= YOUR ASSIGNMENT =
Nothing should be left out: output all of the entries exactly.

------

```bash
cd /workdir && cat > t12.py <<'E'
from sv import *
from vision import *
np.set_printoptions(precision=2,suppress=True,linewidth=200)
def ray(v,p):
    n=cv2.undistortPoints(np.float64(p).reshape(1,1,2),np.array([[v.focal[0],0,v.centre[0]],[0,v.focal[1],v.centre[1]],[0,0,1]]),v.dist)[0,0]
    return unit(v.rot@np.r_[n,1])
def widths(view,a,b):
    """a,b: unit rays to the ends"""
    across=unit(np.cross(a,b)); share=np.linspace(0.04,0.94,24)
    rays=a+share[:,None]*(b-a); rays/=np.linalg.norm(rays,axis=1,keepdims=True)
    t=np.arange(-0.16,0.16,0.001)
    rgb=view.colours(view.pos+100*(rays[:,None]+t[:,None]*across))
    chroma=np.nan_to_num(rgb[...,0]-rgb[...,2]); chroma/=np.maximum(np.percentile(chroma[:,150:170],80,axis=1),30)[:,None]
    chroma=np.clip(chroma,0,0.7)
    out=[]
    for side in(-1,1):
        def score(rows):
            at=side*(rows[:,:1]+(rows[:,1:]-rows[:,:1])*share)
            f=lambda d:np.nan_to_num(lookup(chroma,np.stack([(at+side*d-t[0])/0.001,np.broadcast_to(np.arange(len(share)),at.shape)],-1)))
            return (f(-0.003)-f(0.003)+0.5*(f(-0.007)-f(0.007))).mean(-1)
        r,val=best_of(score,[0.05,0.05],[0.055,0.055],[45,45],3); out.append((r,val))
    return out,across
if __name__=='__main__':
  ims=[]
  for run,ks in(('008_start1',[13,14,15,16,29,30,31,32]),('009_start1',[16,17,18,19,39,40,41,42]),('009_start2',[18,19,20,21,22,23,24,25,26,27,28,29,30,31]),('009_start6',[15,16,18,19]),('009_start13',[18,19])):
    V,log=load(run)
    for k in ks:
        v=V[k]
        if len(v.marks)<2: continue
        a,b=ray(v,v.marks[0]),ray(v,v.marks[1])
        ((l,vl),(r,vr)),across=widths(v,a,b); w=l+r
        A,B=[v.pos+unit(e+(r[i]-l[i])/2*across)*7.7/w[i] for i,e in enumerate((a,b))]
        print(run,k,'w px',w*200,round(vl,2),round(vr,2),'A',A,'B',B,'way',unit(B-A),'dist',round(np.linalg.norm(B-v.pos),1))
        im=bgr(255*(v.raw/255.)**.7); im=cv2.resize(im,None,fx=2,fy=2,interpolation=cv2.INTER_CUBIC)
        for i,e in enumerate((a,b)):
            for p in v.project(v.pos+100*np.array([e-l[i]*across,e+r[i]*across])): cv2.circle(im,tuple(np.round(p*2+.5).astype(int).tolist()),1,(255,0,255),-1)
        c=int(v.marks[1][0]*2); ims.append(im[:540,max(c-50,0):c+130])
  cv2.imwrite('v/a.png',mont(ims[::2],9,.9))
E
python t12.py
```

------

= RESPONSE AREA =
```bash
cd /workdir && cat > t12.py <<'E'
from sv import *
from vision import *
np.set_printoptions(precision=2,suppress=True,linewidth=200)
def ray(v,p):
    n=cv2.undistortPoints(np.float64(p).reshape(1,1,2),np.array([[v.focal[0],0,v.centre[0]],[0,v.focal[1],v.centre[1]],[0,0,1]]),v.dist)[0,0]
    return unit(v.rot@np.r_[n,1])
def widths(view,a,b):
    """a,b: unit rays to the ends"""
    across=unit(np.cross(a,b)); share=np.linspace(0.04,0.94,24)
    rays=a+share[:,None]*(b-a); rays/=np.linalg.norm(rays,axis=1,keepdims=True)
    t=np.arange(-0.16,0.16,0.001)
    rgb=view.colours(view.pos+100*(rays[:,None]+t[:,None]*across))
    chroma=np.nan_to_num(rgb[...,0]-rgb[...,2]); chroma/=np.maximum(np.percentile(chroma[:,150:170],80,axis=1),30)[:,None]
    chroma=np.clip(chroma,0,0.7)
    out=[]
    for side in(-1,1):
        def score(rows):
            at=side*(rows[:,:1]+(rows[:,1:]-rows[:,:1])*share)
            f=lambda d:np.nan_to_num(lookup(chroma,np.stack([(at+side*d-t[0])/0.001,np.broadcast_to(np.arange(len(share)),at.shape)],-1)))
            return (f(-0.003)-f(0.003)+0.5*(f(-0.007)-f(0.007))).mean(-1)
        r,val=best_of(score,[0.05,0.05],[0.055,0.055],[45,45],3); out.append((r,val))
    return out,across
if __name__=='__main__':
  ims=[]
  for run,ks in(('008_start1',[13,14,15,16,29,30,31,32]),('009_start1',[16,17,18,19,39,40,41,42]),('009_start2',[18,19,20,21,22,23,24,25,26,27,28,29,30,31]),('009_start6',[15,16,18,19]),('009_start13',[18,19])):
    V,log=load(run)
    for k in ks:
        v=V[k]
        if len(v.marks)<2: continue
        a,b=ray(v,v.marks[0]),ray(v,v.marks[1])
        ((l,vl),(r,vr)),across=widths(v,a,b); w=l+r
        A,B=[v.pos+unit(e+(r[i]-l[i])/2*across)*7.7/w[i] for i,e in enumerate((a,b))]
        print(run,k,'w px',w*200,round(vl,2),round(vr,2),'A',A,'B',B,'way',unit(B-A),'dist',round(np.linalg.norm(B-v.pos),1))
        im=bgr(255*(v.raw/255.)**.7); im=cv2.resize(im,None,fx=2,fy=2,interpolation=cv2.INTER_CUBIC)
        for i,e in enumerate((a,b)):
            for p in v.project(v.pos+100*np.array([e-l[i]*across,e+r[i]*across])): cv2.circle(im,tuple(np.round(p*2+.5).astype(int).tolist()),1,(255,0,255),-1)
        c=int(v.marks[1][0]*2); ims.append(im[:540,max(c-50,0):c+130])
  cv2.imwrite('v/a.png',mont(ims[::2],9,.9))
E
python t12.py
```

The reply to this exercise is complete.